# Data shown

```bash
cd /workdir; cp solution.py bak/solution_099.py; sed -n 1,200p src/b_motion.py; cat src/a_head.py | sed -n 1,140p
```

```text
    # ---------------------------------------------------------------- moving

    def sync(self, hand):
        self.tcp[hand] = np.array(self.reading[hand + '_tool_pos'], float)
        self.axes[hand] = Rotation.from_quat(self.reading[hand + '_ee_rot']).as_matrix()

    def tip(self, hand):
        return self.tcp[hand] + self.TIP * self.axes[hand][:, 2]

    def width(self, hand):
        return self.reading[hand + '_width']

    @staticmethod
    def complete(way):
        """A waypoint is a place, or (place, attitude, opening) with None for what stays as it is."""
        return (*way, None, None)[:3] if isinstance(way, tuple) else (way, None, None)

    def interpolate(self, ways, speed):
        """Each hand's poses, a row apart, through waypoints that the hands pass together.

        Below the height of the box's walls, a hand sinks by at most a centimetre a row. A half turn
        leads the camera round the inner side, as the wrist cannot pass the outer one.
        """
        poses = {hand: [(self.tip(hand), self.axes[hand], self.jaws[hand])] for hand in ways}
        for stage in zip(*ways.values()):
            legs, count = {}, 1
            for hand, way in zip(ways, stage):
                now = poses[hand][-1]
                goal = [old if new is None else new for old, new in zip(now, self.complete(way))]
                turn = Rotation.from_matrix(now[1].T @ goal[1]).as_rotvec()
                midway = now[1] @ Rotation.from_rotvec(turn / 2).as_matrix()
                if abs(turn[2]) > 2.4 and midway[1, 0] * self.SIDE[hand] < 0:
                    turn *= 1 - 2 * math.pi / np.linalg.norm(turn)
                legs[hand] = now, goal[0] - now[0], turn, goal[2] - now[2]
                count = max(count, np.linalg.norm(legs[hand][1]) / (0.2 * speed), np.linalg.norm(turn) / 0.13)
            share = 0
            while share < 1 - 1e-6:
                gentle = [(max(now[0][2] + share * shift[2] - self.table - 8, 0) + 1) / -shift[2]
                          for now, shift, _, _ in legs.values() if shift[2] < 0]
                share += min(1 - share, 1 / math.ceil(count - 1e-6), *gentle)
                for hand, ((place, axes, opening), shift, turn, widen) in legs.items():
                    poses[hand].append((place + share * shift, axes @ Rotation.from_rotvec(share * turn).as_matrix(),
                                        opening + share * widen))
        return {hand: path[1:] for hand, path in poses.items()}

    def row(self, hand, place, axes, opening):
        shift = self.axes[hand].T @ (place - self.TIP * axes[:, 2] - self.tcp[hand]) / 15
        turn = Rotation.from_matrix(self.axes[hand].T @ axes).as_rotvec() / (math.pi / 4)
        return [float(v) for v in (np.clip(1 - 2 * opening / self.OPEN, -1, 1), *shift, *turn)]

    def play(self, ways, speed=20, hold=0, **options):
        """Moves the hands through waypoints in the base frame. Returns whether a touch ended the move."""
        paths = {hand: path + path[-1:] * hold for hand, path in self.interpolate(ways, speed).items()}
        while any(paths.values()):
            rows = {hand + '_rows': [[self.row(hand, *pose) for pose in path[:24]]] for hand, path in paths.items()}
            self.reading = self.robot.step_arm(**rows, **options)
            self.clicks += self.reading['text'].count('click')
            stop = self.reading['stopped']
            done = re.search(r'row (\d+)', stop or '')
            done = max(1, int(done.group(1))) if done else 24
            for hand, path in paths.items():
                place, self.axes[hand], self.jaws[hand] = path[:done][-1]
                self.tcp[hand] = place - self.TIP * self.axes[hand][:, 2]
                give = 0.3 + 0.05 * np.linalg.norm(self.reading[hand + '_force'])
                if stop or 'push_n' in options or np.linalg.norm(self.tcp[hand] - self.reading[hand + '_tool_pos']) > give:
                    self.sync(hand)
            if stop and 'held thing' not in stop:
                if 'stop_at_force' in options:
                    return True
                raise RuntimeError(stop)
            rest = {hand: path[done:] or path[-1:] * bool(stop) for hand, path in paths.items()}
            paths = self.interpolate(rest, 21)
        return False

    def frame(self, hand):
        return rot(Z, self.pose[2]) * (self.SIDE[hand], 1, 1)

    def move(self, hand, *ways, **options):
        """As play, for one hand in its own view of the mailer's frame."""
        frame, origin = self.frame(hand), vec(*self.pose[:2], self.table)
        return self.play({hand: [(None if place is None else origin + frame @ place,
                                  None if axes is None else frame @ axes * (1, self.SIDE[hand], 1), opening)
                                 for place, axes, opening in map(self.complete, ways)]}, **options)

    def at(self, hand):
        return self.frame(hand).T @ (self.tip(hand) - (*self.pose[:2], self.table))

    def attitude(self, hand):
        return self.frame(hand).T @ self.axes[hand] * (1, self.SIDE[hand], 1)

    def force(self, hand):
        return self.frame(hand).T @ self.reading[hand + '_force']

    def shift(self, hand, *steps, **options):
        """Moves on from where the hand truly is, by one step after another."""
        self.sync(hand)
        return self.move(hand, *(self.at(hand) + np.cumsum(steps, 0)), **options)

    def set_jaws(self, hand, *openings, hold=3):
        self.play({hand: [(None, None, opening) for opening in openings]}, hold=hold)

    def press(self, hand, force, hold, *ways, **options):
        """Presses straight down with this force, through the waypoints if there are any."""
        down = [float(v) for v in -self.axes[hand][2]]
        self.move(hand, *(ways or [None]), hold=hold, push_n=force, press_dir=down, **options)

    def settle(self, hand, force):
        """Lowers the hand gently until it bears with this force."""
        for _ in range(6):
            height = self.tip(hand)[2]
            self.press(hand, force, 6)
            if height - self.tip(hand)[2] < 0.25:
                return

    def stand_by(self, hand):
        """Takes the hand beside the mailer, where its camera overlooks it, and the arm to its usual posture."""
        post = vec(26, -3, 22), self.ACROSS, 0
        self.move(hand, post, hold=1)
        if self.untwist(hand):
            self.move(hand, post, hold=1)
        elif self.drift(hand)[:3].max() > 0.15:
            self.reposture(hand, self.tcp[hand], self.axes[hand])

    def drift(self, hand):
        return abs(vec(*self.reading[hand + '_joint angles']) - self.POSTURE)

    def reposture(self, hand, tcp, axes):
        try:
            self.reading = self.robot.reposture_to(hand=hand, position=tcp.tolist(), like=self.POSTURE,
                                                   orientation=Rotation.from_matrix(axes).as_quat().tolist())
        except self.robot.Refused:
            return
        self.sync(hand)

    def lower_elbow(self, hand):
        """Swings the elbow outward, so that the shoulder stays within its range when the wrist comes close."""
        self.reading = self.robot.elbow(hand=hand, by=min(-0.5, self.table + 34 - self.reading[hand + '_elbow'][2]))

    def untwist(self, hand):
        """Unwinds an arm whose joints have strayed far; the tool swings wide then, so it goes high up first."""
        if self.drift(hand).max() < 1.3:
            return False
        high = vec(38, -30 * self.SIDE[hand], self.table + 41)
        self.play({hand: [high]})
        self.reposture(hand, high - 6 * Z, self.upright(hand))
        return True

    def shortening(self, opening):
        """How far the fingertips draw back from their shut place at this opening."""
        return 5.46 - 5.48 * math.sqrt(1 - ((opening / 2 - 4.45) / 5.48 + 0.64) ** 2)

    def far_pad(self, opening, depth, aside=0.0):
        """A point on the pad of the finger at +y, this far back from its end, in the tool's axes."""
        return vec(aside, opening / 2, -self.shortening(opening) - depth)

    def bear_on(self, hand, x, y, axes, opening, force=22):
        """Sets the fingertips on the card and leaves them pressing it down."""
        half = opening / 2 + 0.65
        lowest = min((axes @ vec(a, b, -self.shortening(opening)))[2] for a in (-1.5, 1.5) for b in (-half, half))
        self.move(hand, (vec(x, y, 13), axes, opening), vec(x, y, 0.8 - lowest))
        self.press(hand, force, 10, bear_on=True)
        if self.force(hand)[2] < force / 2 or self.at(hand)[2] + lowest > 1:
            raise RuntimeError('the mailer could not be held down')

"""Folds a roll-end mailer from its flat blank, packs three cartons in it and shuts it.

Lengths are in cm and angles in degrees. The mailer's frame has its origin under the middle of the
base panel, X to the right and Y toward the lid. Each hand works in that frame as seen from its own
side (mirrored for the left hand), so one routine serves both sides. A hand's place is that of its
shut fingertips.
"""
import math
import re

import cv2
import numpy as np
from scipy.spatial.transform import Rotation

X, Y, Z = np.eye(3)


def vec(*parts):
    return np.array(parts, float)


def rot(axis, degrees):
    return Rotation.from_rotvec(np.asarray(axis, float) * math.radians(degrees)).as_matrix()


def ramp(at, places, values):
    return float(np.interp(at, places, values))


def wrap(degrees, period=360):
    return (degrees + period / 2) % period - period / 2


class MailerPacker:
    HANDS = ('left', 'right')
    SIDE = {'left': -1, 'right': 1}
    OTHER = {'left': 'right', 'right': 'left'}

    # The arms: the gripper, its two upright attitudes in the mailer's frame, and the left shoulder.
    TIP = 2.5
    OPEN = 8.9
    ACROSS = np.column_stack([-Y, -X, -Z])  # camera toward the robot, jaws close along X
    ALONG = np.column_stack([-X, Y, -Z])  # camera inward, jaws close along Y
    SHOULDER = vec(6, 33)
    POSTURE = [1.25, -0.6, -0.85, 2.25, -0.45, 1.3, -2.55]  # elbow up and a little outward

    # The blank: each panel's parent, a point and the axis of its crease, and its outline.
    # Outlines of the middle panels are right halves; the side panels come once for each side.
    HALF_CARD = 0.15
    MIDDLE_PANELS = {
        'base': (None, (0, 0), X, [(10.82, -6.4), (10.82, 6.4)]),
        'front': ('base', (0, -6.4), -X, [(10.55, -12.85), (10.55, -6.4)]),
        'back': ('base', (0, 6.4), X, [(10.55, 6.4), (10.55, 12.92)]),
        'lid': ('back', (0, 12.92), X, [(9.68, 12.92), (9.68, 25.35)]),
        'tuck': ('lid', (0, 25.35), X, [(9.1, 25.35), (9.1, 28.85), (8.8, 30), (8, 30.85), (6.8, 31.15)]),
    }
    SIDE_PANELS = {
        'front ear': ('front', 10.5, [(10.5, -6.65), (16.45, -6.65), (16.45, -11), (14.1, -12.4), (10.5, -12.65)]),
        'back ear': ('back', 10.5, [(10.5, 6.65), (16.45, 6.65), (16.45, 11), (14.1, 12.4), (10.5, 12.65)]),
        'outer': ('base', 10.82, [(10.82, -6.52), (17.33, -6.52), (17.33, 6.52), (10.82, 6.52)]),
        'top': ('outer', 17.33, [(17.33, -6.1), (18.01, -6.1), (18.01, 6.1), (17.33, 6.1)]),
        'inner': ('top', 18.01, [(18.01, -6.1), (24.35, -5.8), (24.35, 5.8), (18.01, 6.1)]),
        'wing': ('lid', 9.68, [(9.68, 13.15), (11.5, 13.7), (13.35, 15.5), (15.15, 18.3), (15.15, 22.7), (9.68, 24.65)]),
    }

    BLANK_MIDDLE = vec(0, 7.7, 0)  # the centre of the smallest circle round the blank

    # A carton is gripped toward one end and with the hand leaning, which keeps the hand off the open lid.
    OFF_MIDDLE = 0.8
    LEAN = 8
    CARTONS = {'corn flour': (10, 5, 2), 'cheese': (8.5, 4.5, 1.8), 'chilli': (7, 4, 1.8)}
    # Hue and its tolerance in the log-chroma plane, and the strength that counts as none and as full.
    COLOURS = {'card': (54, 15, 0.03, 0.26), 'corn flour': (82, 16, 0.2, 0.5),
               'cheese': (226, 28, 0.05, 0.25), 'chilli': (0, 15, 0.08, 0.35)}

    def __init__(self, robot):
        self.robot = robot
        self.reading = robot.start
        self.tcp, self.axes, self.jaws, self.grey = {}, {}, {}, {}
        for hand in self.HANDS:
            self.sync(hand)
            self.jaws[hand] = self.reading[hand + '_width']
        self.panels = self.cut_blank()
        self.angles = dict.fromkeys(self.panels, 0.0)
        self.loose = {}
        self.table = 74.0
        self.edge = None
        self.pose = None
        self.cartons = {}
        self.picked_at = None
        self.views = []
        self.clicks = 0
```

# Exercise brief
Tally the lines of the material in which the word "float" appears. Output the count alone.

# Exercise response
6